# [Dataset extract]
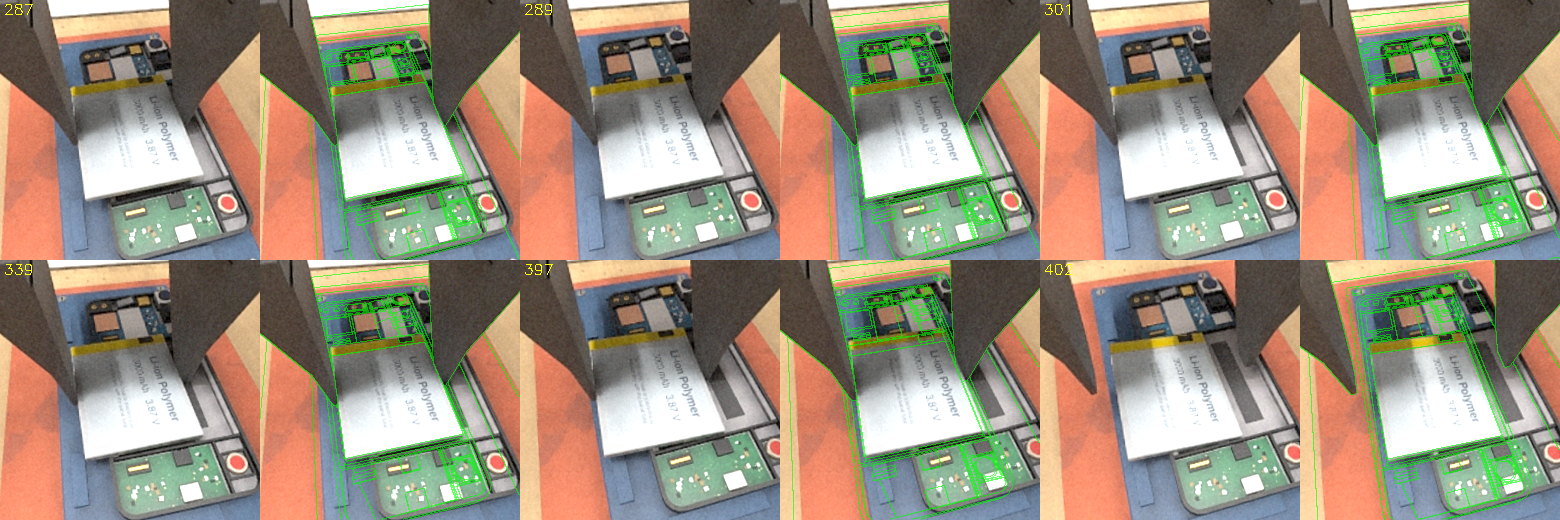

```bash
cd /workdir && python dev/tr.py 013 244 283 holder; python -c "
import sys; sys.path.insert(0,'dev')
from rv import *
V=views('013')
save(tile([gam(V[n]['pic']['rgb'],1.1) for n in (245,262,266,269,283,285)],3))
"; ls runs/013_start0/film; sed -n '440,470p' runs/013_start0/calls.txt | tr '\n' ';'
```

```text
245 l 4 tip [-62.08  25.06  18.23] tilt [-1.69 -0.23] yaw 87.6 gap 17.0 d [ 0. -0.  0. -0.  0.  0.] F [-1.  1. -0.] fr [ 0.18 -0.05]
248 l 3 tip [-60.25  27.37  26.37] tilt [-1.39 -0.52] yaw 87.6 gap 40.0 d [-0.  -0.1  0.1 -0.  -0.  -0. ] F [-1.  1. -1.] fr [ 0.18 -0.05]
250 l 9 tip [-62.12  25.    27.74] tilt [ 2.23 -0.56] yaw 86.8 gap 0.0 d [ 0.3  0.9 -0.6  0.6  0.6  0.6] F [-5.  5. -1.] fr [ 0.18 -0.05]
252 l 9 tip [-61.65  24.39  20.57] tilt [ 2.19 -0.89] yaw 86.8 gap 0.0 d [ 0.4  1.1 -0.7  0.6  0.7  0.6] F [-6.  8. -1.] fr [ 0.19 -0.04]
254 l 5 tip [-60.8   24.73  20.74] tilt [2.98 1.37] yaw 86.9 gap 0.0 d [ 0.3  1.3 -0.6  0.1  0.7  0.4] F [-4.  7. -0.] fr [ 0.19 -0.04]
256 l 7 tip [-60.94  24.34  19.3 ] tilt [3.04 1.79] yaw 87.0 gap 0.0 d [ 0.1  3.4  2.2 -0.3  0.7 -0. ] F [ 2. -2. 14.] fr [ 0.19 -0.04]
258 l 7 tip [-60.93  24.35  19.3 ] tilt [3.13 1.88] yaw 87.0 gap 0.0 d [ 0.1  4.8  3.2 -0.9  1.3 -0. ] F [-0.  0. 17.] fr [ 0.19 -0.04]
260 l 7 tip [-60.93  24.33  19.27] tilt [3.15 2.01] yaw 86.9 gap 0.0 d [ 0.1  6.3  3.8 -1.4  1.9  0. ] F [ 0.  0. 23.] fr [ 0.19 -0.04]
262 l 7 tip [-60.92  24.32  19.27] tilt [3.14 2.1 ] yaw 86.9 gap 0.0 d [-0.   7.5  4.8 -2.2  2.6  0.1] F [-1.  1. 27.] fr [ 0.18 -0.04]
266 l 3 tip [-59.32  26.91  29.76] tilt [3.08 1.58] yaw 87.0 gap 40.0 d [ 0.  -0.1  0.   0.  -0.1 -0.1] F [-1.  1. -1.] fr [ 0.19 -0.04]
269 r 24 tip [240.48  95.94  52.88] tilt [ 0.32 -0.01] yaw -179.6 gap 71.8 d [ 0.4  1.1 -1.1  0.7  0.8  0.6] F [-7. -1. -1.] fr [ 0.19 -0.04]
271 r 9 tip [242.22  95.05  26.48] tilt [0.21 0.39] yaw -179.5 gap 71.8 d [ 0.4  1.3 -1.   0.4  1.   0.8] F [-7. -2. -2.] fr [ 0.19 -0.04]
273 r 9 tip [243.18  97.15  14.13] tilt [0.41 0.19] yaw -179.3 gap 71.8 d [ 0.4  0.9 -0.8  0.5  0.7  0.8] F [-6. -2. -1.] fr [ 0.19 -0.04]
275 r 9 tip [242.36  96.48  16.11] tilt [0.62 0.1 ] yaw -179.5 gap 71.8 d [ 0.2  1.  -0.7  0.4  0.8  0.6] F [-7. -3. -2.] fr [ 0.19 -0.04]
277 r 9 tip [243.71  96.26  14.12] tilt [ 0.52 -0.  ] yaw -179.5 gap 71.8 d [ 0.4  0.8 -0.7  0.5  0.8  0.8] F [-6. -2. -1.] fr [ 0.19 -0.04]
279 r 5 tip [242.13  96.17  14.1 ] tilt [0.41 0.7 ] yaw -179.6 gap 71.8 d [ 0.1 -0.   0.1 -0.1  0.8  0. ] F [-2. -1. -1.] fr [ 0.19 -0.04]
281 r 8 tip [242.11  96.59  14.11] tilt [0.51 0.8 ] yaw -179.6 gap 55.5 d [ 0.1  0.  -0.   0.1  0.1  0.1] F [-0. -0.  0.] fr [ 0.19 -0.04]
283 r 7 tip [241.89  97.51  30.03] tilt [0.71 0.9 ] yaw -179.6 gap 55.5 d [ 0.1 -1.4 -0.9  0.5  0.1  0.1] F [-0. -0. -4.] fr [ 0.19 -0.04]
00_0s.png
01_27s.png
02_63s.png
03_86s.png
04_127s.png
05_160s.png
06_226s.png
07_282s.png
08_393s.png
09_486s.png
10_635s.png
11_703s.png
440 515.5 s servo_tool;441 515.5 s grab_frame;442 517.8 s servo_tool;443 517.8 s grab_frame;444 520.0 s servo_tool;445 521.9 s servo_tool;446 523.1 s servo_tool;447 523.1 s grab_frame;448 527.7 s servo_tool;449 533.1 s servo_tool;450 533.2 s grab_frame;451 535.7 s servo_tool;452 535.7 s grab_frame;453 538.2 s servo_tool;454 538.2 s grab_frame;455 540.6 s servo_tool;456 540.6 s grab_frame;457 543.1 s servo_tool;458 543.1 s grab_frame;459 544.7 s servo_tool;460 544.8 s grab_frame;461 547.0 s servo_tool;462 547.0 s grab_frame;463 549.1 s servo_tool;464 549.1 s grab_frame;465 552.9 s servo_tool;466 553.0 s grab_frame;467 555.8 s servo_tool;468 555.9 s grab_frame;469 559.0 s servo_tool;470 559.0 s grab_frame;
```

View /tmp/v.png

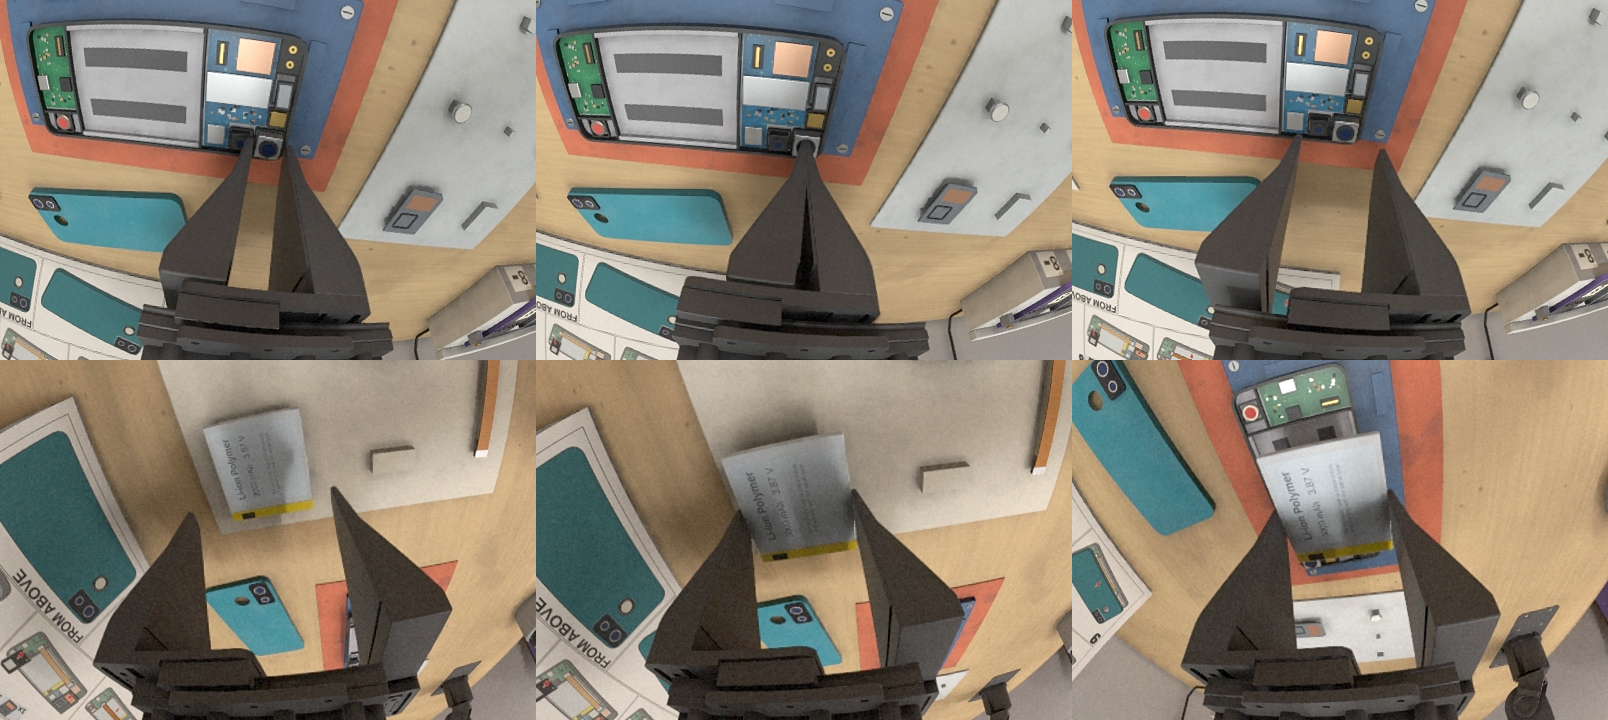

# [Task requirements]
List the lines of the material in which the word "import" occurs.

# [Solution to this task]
import sys; sys.path.insert(0,'dev')
from rv import *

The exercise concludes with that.